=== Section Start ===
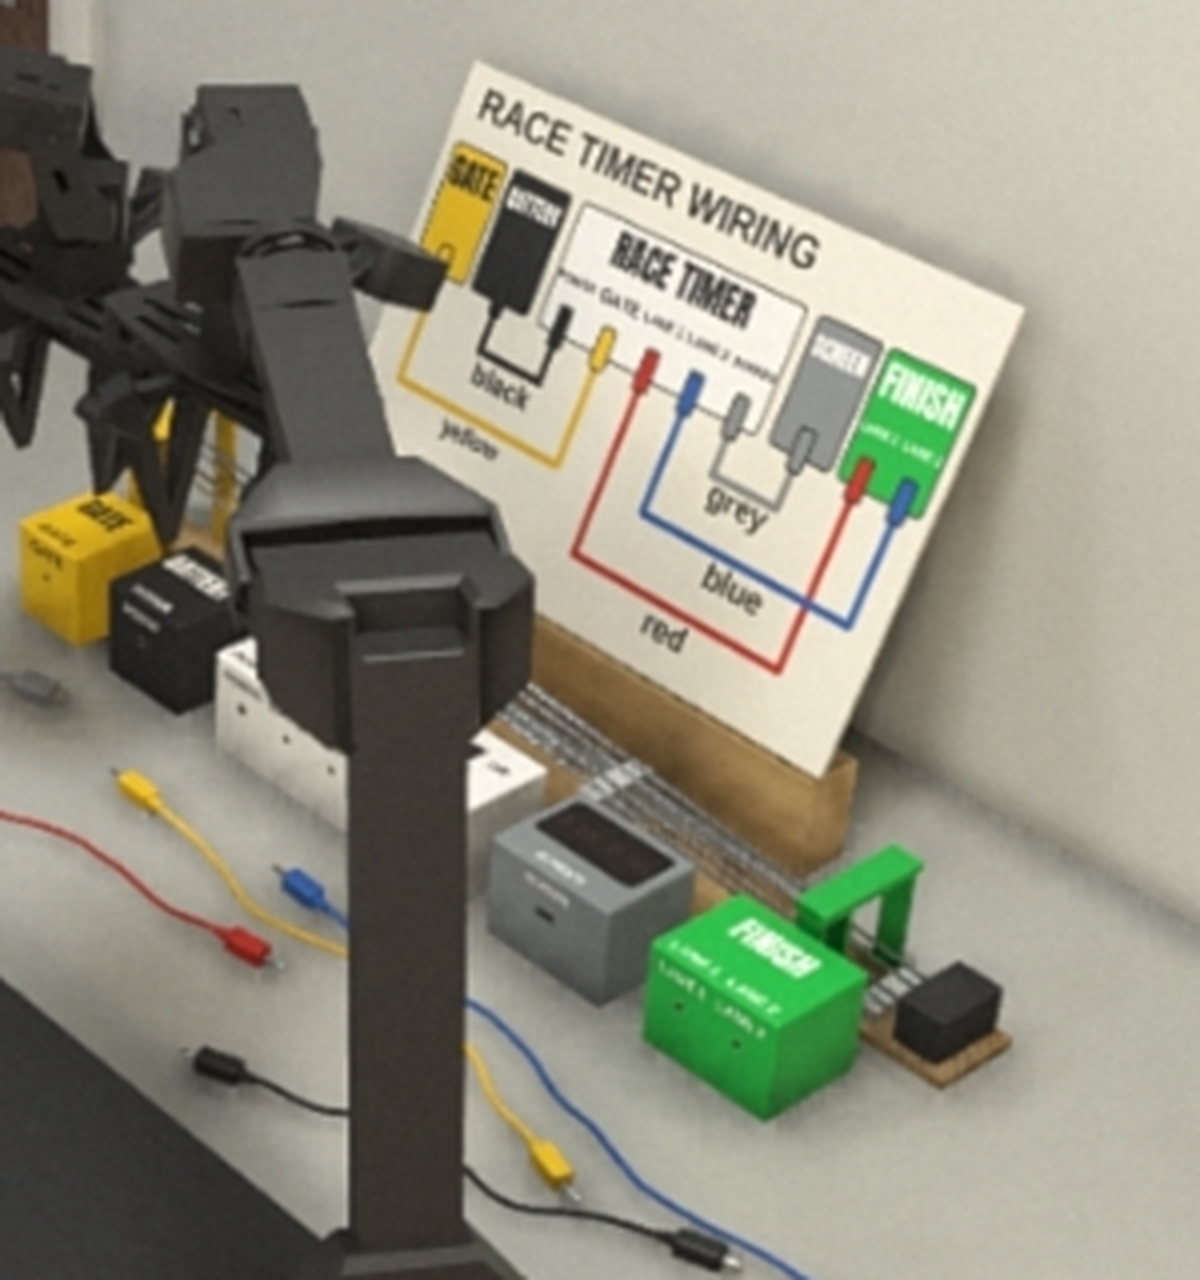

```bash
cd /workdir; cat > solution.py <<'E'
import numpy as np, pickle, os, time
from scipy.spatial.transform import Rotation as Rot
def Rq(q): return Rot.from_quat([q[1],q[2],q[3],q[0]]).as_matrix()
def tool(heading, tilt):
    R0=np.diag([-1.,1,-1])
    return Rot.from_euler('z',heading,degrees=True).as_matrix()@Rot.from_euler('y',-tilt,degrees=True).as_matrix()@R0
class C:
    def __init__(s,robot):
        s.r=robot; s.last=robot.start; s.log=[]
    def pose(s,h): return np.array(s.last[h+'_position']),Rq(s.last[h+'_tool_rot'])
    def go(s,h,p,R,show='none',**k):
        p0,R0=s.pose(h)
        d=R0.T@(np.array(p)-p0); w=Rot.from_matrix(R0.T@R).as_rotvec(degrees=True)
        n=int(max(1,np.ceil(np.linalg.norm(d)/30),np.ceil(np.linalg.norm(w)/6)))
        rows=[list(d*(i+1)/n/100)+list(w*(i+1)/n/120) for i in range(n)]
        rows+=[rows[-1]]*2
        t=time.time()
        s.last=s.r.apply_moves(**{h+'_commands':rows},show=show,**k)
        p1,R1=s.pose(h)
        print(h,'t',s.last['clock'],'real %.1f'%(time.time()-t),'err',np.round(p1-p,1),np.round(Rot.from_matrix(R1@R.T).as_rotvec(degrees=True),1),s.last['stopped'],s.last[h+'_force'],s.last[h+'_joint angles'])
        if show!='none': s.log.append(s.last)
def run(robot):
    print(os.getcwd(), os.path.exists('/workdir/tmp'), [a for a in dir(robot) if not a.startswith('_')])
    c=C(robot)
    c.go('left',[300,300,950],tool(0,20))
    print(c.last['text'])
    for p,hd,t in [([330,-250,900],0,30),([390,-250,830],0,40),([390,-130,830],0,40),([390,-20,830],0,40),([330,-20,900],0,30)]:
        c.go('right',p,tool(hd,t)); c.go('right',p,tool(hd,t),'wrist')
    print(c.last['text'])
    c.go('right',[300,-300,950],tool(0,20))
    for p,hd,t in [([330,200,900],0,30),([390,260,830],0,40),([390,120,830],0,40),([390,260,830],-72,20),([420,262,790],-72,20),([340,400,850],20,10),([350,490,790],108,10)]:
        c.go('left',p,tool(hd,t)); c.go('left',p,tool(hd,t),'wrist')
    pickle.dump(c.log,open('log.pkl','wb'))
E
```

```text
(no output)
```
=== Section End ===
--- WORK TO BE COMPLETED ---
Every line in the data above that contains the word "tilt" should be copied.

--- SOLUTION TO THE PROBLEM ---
def tool(heading, tilt):
    return Rot.from_euler('z',heading,degrees=True).as_matrix()@Rot.from_euler('y',-tilt,degrees=True).as_matrix()@R0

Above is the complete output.